CAMINEO.INFO.- Todos hemos pensado más de una vez en las capacidades del ser humano, tanto desde el punto de vista natural como desde el anímico. Las máquinas que el hombre construye hacen cosas insospechadas, pero difícilmente pueden igualar las posibilidades del ojo humano, el funcionamiento finísimo del riñón, o la incansable actividad —¡nunca se para!— del corazón humano. En el ámbito más interior, nos maravillan las posibilidades de nuestros afectos y sentimientos, la potencia de la capacidad intelectiva y sus aplicaciones técnicas, la fuerza decisoria de la libertad humana,... Son unas capacidades que, aunque por definición son finitas, parecen poderse expandir cada vez más.
Ante esas maravillosas capacidades, parece imposible que el hombre no remita su origen y su ser a Dios. Confesando nuestra condición de criatura hecha a imagen y semejanza de Dios no abdicamos de nuestras posibilidades, sino que damos una explicación plausible sobre el origen y el destino de la persona humana. Precisamente en esta condición de criaturas, en nuestra dependencia de Dios creador, se arraiga nuestra dignidad personal.
La humanidad ha hecho grandes adelantos desde que ha conseguido definir de manera solemne aquello que denominamos Derechos Humanos. Lo son realmente porque son derechos de la persona humana. Por lo tanto, surge inmediatamente la pregunta sobre el fundamento de esos derechos. Estamos ante un tema crucial: ¿dónde arraigan, dónde se fundamentan esos derechos que permiten dar protección a todas las personas, especialmente a las más débiles e indefensas?

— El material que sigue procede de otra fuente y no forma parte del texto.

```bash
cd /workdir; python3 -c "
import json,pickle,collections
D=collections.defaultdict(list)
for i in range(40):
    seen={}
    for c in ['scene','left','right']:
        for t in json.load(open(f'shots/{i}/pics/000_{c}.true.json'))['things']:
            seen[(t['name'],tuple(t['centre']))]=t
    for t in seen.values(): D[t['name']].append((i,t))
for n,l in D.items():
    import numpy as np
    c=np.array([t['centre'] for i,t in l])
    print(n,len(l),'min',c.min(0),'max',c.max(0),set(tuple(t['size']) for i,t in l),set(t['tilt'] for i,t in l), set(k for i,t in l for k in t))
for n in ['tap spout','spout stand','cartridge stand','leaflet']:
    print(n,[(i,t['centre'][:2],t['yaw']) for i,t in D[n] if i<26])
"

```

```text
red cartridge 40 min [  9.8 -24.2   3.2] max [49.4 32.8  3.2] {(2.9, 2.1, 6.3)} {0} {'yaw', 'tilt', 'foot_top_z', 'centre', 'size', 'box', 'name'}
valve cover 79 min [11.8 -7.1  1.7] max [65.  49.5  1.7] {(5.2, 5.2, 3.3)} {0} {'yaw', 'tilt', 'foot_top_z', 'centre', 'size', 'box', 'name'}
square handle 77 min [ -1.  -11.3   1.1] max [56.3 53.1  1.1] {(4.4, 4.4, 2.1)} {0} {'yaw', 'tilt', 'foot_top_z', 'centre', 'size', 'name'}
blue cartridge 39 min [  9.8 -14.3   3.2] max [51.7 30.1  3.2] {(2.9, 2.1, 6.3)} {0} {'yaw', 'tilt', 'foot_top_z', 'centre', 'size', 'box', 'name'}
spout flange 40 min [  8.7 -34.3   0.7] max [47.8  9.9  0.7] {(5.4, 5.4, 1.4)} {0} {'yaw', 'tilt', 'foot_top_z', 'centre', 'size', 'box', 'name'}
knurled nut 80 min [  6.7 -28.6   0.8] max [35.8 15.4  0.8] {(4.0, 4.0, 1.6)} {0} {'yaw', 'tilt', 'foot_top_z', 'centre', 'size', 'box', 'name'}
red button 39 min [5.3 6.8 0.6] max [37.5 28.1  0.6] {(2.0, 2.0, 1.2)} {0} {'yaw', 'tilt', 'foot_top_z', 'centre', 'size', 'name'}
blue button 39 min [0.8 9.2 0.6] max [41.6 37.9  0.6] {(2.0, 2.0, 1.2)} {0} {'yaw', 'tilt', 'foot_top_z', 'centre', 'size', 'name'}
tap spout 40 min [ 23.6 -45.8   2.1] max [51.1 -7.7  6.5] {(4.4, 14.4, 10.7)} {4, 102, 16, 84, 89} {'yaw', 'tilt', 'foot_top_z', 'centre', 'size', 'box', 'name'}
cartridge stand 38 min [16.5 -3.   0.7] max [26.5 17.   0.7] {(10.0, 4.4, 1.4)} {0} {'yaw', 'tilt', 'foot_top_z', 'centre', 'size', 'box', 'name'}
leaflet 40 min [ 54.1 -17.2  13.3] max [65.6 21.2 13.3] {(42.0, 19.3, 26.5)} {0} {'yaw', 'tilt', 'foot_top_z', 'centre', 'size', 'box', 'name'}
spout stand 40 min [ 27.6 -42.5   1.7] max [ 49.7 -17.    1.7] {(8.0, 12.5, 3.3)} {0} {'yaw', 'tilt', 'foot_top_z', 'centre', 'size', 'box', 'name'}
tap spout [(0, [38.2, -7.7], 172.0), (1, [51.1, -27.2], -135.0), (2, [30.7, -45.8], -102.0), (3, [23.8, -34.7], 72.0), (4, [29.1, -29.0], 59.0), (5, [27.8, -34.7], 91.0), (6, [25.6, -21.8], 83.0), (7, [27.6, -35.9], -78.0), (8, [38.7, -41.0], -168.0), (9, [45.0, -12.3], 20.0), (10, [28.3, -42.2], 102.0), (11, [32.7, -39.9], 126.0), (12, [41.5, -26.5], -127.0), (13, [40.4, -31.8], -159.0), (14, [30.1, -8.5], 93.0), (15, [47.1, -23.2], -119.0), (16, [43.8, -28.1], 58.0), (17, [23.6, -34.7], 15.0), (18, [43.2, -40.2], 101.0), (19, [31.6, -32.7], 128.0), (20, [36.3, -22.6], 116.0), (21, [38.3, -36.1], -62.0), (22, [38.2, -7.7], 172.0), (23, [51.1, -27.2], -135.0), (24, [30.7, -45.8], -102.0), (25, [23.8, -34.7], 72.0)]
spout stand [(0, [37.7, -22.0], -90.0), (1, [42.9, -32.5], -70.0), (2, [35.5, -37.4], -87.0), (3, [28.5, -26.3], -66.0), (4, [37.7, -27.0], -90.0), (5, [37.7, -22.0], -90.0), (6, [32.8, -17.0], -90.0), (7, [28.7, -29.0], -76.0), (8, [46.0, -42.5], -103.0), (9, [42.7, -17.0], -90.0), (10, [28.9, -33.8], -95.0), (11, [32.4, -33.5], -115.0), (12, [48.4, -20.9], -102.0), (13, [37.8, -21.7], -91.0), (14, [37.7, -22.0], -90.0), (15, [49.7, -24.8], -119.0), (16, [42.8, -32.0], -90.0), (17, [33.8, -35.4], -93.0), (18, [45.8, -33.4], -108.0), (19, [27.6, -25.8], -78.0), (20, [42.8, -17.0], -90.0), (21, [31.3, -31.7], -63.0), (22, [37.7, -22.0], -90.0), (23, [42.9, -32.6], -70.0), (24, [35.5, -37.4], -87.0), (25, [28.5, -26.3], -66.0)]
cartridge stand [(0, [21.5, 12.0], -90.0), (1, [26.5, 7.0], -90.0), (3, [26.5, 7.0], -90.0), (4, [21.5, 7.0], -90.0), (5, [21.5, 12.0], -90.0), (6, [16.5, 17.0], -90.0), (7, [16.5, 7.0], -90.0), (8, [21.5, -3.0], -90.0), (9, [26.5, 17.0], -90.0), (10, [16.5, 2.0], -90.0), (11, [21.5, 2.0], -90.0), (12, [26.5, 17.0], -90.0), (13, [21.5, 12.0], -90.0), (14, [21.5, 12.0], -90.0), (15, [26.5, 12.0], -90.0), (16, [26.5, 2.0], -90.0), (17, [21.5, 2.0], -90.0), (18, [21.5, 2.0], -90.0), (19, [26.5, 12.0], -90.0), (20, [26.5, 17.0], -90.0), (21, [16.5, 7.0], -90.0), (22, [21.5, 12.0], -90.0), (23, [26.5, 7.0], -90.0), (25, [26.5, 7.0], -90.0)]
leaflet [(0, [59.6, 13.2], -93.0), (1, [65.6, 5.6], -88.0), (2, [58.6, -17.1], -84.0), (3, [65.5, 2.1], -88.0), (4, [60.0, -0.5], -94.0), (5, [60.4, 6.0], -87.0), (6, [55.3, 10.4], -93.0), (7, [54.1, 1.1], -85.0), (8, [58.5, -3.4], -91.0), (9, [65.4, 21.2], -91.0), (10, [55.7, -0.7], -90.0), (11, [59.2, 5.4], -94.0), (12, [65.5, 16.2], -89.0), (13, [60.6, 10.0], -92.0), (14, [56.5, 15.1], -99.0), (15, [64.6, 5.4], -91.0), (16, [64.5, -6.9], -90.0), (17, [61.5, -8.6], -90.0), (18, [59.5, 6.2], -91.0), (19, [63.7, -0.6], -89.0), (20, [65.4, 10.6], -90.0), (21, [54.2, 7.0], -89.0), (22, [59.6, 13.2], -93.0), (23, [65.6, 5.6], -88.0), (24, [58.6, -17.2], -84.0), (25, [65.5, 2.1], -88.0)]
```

Muchas veces se busca este fundamento en consensos que suelen ser más o menos precarios. Cambian los gobernantes, cambian las visiones del hombre y esos derechos parece que también pueden cambiar. Buscar el fundamento en el sillar sólido e inamovible de nuestra condición de criaturas de Dios nos permite ver esos derechos humanos como la consecuencia lógica de una dignidad que no nos otorgamos nosotros mismos, sino que nos viene dada y que, por lo tanto, no depende de los vaivenes del momento político o de las opiniones cambiantes de mayorías precarias.
Miremos las cosas procurando verlas tal y cómo son, en su verdad más básica: la persona humana no se ha hecho a sí misma, no se da la propia naturaleza; Dios está en el origen de nuestro ser y, por lo tanto, estamos ordenados a Dios y llamados, en cuerpo y alma, a disfrutar de la felicidad eterna.
Si queremos entender la vida moral en toda su fuerza y valor; si queremos vivir una vida lograda que busque la excelencia posible; si queremos hacer el bien a todos cuantos conviven con nosotros; si queremos, en fin, ser felices, debemos poner un buen fundamento a la vida moral —y éste no es otro que Cristo como modelo y vida— y un sentido bien arraigado de nuestra dignidad de hijos de Dios.